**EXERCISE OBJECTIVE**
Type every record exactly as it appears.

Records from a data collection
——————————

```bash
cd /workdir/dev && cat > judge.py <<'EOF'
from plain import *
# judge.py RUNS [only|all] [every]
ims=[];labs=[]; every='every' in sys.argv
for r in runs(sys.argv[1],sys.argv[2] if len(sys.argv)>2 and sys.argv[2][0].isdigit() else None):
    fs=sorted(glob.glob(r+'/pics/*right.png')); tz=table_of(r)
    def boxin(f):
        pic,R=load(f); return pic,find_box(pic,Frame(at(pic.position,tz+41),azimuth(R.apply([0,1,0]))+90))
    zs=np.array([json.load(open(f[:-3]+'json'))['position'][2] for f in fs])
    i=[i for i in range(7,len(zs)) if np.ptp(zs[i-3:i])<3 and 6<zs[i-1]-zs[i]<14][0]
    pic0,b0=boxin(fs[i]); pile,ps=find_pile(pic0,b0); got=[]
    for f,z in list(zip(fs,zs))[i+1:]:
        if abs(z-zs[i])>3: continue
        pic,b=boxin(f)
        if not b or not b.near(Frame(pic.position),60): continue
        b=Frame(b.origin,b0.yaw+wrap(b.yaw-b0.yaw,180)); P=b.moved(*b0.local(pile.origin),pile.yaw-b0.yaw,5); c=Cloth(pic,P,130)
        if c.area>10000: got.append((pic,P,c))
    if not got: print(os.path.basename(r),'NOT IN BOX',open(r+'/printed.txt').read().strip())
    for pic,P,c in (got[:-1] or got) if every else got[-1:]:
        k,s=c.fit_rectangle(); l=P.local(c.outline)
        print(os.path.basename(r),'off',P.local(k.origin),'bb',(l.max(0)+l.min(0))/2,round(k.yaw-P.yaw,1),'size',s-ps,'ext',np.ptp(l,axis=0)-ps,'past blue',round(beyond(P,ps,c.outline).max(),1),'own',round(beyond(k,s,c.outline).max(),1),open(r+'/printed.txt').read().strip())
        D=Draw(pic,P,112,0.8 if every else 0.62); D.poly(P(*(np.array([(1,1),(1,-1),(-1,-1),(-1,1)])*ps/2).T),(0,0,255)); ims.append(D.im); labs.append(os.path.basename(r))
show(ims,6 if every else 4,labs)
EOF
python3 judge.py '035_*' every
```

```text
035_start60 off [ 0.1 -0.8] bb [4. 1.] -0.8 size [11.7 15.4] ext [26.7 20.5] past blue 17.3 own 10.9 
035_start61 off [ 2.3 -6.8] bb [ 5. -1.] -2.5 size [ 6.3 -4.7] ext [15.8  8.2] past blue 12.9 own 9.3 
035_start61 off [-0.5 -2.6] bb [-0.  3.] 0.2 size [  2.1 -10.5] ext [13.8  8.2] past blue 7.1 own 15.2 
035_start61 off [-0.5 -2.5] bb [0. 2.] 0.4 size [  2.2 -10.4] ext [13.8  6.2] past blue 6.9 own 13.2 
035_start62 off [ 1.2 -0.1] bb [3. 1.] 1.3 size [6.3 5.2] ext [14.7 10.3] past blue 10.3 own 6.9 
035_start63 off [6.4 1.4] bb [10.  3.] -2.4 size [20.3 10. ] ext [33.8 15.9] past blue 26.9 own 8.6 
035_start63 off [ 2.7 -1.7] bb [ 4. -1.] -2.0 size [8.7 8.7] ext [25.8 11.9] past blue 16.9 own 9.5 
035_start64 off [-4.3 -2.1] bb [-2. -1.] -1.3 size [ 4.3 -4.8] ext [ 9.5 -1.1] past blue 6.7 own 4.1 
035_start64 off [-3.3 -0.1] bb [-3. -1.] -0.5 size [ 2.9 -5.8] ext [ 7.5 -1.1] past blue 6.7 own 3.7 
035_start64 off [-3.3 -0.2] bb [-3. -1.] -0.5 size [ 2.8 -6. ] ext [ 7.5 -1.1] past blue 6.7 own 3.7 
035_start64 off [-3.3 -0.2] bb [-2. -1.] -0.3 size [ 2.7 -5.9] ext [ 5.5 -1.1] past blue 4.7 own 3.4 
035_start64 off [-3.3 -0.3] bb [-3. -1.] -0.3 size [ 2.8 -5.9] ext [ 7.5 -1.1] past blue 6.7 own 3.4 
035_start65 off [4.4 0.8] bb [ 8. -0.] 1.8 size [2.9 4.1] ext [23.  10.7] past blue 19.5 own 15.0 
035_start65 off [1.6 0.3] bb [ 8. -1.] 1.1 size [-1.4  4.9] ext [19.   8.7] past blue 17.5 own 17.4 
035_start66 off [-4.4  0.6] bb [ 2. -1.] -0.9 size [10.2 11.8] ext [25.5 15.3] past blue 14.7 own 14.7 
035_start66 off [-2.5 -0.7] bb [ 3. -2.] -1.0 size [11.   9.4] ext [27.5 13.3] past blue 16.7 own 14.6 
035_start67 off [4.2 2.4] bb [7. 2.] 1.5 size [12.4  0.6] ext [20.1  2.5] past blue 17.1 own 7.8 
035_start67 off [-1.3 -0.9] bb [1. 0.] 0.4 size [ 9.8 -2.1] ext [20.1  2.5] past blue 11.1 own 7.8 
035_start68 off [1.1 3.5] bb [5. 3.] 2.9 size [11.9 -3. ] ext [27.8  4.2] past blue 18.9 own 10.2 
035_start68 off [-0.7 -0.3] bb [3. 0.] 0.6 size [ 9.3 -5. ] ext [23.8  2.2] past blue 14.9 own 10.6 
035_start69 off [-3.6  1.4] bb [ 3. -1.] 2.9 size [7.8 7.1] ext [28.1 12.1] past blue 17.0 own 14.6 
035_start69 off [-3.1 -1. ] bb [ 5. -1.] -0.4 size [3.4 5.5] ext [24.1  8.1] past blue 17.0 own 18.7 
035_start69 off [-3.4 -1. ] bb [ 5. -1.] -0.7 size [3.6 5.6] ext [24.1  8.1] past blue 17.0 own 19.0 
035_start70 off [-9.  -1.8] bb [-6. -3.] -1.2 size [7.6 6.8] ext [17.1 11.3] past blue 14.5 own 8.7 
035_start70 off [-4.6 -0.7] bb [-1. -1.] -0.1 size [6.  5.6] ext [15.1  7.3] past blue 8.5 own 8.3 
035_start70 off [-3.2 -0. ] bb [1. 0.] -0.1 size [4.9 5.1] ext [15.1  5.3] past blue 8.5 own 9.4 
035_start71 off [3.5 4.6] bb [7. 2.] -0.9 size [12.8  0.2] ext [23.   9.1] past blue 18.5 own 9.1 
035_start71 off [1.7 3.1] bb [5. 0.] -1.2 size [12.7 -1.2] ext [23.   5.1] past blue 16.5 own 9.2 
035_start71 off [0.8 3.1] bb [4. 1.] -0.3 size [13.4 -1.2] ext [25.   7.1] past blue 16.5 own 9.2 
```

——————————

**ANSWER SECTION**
```bash
cd /workdir/dev && cat > judge.py <<'EOF'
from plain import *
# judge.py RUNS [only|all] [every]
ims=[];labs=[]; every='every' in sys.argv
for r in runs(sys.argv[1],sys.argv[2] if len(sys.argv)>2 and sys.argv[2][0].isdigit() else None):
    fs=sorted(glob.glob(r+'/pics/*right.png')); tz=table_of(r)
    def boxin(f):
        pic,R=load(f); return pic,find_box(pic,Frame(at(pic.position,tz+41),azimuth(R.apply([0,1,0]))+90))
    zs=np.array([json.load(open(f[:-3]+'json'))['position'][2] for f in fs])
    i=[i for i in range(7,len(zs)) if np.ptp(zs[i-3:i])<3 and 6<zs[i-1]-zs[i]<14][0]
    pic0,b0=boxin(fs[i]); pile,ps=find_pile(pic0,b0); got=[]
    for f,z in list(zip(fs,zs))[i+1:]:
        if abs(z-zs[i])>3: continue
        pic,b=boxin(f)
        if not b or not b.near(Frame(pic.position),60): continue
        b=Frame(b.origin,b0.yaw+wrap(b.yaw-b0.yaw,180)); P=b.moved(*b0.local(pile.origin),pile.yaw-b0.yaw,5); c=Cloth(pic,P,130)
        if c.area>10000: got.append((pic,P,c))
    if not got: print(os.path.basename(r),'NOT IN BOX',open(r+'/printed.txt').read().strip())
    for pic,P,c in (got[:-1] or got) if every else got[-1:]:
        k,s=c.fit_rectangle(); l=P.local(c.outline)
        print(os.path.basename(r),'off',P.local(k.origin),'bb',(l.max(0)+l.min(0))/2,round(k.yaw-P.yaw,1),'size',s-ps,'ext',np.ptp(l,axis=0)-ps,'past blue',round(beyond(P,ps,c.outline).max(),1),'own',round(beyond(k,s,c.outline).max(),1),open(r+'/printed.txt').read().strip())
        D=Draw(pic,P,112,0.8 if every else 0.62); D.poly(P(*(np.array([(1,1),(1,-1),(-1,-1),(-1,1)])*ps/2).T),(0,0,255)); ims.append(D.im); labs.append(os.path.basename(r))
show(ims,6 if every else 4,labs)
EOF
python3 judge.py '035_*' every
```

```text
035_start60 off [ 0.1 -0.8] bb [4. 1.] -0.8 size [11.7 15.4] ext [26.7 20.5] past blue 17.3 own 10.9 
035_start61 off [ 2.3 -6.8] bb [ 5. -1.] -2.5 size [ 6.3 -4.7] ext [15.8  8.2] past blue 12.9 own 9.3 
035_start61 off [-0.5 -2.6] bb [-0.  3.] 0.2 size [  2.1 -10.5] ext [13.8  8.2] past blue 7.1 own 15.2 
035_start61 off [-0.5 -2.5] bb [0. 2.] 0.4 size [  2.2 -10.4] ext [13.8  6.2] past blue 6.9 own 13.2 
035_start62 off [ 1.2 -0.1] bb [3. 1.] 1.3 size [6.3 5.2] ext [14.7 10.3] past blue 10.3 own 6.9 
035_start63 off [6.4 1.4] bb [10.  3.] -2.4 size [20.3 10. ] ext [33.8 15.9] past blue 26.9 own 8.6 
035_start63 off [ 2.7 -1.7] bb [ 4. -1.] -2.0 size [8.7 8.7] ext [25.8 11.9] past blue 16.9 own 9.5 
035_start64 off [-4.3 -2.1] bb [-2. -1.] -1.3 size [ 4.3 -4.8] ext [ 9.5 -1.1] past blue 6.7 own 4.1 
035_start64 off [-3.3 -0.1] bb [-3. -1.] -0.5 size [ 2.9 -5.8] ext [ 7.5 -1.1] past blue 6.7 own 3.7 
035_start64 off [-3.3 -0.2] bb [-3. -1.] -0.5 size [ 2.8 -6. ] ext [ 7.5 -1.1] past blue 6.7 own 3.7 
035_start64 off [-3.3 -0.2] bb [-2. -1.] -0.3 size [ 2.7 -5.9] ext [ 5.5 -1.1] past blue 4.7 own 3.4 
035_start64 off [-3.3 -0.3] bb [-3. -1.] -0.3 size [ 2.8 -5.9] ext [ 7.5 -1.1] past blue 6.7 own 3.4 
035_start65 off [4.4 0.8] bb [ 8. -0.] 1.8 size [2.9 4.1] ext [23.  10.7] past blue 19.5 own 15.0 
035_start65 off [1.6 0.3] bb [ 8. -1.] 1.1 size [-1.4  4.9] ext [19.   8.7] past blue 17.5 own 17.4 
035_start66 off [-4.4  0.6] bb [ 2. -1.] -0.9 size [10.2 11.8] ext [25.5 15.3] past blue 14.7 own 14.7 
035_start66 off [-2.5 -0.7] bb [ 3. -2.] -1.0 size [11.   9.4] ext [27.5 13.3] past blue 16.7 own 14.6 
035_start67 off [4.2 2.4] bb [7. 2.] 1.5 size [12.4  0.6] ext [20.1  2.5] past blue 17.1 own 7.8 
035_start67 off [-1.3 -0.9] bb [1. 0.] 0.4 size [ 9.8 -2.1] ext [20.1  2.5] past blue 11.1 own 7.8 
035_start68 off [1.1 3.5] bb [5. 3.] 2.9 size [11.9 -3. ] ext [27.8  4.2] past blue 18.9 own 10.2 
035_start68 off [-0.7 -0.3] bb [3. 0.] 0.6 size [ 9.3 -5. ] ext [23.8  2.2] past blue 14.9 own 10.6 
035_start69 off [-3.6  1.4] bb [ 3. -1.] 2.9 size [7.8 7.1] ext [28.1 12.1] past blue 17.0 own 14.6 
035_start69 off [-3.1 -1. ] bb [ 5. -1.] -0.4 size [3.4 5.5] ext [24.1  8.1] past blue 17.0 own 18.7 
035_start69 off [-3.4 -1. ] bb [ 5. -1.] -0.7 size [3.6 5.6] ext [24.1  8.1] past blue 17.0 own 19.0 
035_start70 off [-9.  -1.8] bb [-6. -3.] -1.2 size [7.6 6.8] ext [17.1 11.3] past blue 14.5 own 8.7 
035_start70 off [-4.6 -0.7] bb [-1. -1.] -0.1 size [6.  5.6] ext [15.1  7.3] past blue 8.5 own 8.3 
035_start70 off [-3.2 -0. ] bb [1. 0.] -0.1 size [4.9 5.1] ext [15.1  5.3] past blue 8.5 own 9.4 
035_start71 off [3.5 4.6] bb [7. 2.] -0.9 size [12.8  0.2] ext [23.   9.1] past blue 18.5 own 9.1 
035_start71 off [1.7 3.1] bb [5. 0.] -1.2 size [12.7 -1.2] ext [23.   5.1] past blue 16.5 own 9.2 
035_start71 off [0.8 3.1] bb [4. 1.] -0.3 size [13.4 -1.2] ext [25.   7.1] past blue 16.5 own 9.2 
```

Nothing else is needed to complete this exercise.